Testing and execution flow

Wakelet's testbench contains 4 main components:

  • a virtual AXI Lite driver connected to Wakelet's AXI Lite master port
  • a virtual AXI Lite driver connected to Wakelet's AXI Lite slave port
  • a virtual, wide AXI driver connected to Wakelet's wide AXI port for the sensor
  • the DUT, i.e., Wakelet top-level

The testbench execution flow is the following:

  1. The virtual AXI Lite master loads $APP.instr_mem.bin in the instruction memory
  2. The virtual AXI Lite master loads $APP.data_mem.bin in the data memory
  3. (in parallel to 1. and 2.) The virtual wide AXI master loads a parametrizable number of bytes with random content in the activation memory
  4. The testbench sends an interrupt to the Snitch core, which starts fetching from the instruction memory
  5. While Wakelet runs, the testbench polls the exposed EOC register to detect the end of the software run
  6. Finally, the testbench receives the return value and can launch another execution or terminate the simulation

Such a configuration can be used to seamlessly simulate also ASIC implementations of Wakelet top-level.

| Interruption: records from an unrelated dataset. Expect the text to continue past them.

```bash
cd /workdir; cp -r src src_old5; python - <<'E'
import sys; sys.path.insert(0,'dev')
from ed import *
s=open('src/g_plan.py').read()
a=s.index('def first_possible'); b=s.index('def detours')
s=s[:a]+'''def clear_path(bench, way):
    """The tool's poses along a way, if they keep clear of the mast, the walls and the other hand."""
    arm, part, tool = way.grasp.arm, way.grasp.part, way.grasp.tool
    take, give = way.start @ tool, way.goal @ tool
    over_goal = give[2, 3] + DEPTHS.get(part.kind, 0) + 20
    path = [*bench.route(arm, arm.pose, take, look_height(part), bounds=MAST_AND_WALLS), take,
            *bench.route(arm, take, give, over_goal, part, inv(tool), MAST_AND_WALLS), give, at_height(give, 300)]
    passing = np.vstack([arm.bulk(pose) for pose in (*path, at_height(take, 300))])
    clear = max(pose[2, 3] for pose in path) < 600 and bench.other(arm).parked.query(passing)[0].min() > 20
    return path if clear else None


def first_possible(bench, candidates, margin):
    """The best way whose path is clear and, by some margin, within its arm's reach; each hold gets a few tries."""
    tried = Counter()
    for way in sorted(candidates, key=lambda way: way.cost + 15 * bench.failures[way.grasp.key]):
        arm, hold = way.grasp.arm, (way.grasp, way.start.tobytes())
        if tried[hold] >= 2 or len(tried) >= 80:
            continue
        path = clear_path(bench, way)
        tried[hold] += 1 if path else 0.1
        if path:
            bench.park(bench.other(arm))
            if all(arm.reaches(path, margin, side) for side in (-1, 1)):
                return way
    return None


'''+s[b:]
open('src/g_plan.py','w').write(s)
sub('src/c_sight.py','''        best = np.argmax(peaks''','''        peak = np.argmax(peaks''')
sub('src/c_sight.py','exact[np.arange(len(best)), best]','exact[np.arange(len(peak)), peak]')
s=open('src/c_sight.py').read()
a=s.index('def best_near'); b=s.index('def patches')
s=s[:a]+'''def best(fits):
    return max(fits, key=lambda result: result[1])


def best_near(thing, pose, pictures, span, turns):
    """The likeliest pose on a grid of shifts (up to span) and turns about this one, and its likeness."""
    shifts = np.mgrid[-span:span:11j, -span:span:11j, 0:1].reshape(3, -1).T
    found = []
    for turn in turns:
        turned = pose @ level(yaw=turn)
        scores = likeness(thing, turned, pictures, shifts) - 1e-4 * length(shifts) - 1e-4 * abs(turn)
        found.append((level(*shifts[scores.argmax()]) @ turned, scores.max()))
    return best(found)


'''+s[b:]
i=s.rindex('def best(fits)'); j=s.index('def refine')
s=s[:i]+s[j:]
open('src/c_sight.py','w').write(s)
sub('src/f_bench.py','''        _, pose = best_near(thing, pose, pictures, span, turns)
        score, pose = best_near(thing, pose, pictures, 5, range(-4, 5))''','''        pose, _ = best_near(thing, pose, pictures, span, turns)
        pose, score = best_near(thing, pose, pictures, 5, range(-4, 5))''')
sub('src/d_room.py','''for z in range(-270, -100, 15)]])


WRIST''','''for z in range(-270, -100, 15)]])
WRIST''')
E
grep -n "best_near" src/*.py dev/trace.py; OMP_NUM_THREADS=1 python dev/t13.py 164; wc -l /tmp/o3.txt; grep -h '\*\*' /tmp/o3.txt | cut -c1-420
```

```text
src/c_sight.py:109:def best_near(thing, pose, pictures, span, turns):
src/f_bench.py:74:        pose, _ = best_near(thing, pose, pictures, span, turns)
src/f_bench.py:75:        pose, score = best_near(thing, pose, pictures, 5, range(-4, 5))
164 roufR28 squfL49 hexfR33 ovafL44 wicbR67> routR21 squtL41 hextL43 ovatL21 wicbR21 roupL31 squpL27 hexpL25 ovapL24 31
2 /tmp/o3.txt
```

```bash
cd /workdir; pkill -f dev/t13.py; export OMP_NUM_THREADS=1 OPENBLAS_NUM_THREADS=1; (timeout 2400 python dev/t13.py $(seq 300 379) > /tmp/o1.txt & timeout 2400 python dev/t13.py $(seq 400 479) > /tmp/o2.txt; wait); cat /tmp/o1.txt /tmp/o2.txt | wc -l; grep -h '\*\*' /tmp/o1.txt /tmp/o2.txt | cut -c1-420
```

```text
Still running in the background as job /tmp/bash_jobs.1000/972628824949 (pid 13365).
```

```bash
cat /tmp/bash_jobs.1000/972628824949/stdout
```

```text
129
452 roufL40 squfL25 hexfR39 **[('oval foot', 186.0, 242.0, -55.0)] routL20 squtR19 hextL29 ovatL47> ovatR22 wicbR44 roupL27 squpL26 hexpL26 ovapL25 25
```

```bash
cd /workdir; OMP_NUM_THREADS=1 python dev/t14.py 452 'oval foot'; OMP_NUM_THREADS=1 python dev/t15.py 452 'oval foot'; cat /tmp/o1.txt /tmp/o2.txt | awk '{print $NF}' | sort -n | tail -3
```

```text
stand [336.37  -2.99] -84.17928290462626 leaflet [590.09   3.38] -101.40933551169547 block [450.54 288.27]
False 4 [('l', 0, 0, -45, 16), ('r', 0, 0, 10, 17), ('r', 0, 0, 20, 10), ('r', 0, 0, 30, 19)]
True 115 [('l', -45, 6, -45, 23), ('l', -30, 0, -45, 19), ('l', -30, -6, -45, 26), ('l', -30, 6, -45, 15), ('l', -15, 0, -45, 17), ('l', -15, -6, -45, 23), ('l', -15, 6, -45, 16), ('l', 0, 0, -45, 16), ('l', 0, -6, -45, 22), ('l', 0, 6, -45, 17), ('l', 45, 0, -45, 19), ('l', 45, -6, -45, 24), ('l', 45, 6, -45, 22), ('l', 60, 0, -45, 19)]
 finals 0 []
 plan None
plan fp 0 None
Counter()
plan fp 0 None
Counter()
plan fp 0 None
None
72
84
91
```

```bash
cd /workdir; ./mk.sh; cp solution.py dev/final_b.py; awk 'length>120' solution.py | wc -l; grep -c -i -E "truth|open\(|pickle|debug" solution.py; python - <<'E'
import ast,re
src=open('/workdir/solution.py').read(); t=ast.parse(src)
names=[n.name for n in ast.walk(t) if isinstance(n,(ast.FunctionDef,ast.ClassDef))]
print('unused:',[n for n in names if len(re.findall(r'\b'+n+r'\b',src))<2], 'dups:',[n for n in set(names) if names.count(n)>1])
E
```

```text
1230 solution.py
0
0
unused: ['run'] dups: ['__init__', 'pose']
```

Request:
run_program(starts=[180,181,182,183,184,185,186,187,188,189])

The execution flow of Wakelet is the following:

  1. Just after the reset is deasserted, the Snitch core boots at the first address of the bootrom
  2. The code in the bootrom initializes Snitch's register file, enable the local Machine External interrupt, and goes into wfi
  3. When Snitch receives a meip interrupt, it jumps to the first instruction loaded in the instruction memory, starting the execution of the crt0
  4. crt0 initializes stack and global pointer, resets the .bss section of the data memory, and calls main
  5. The user-defined app is executed and, when main returns, crt0 stores the return value in the end-of-computation (EOC) CSR, signalling the end of the execution
  6. Finally, Snitch jumps again to the beginning of the bootrom, resetting the register file and going again into a wfi

License

Unless specified otherwise in the respective file headers, all code checked into this repository is made available under a permissive license. All hardware sources and tool scripts (all files under the directories hw, target, test, unless otherwise specified in their headers) are licensed under the Solderpad Hardware License 0.51 (see LICENSE.solderpad) or compatible licenses.

All software sources (all files under the directories sw, utils, unless otherwise specified in their headers) are licensed under Apache 2.0 (see LICENSE.apache).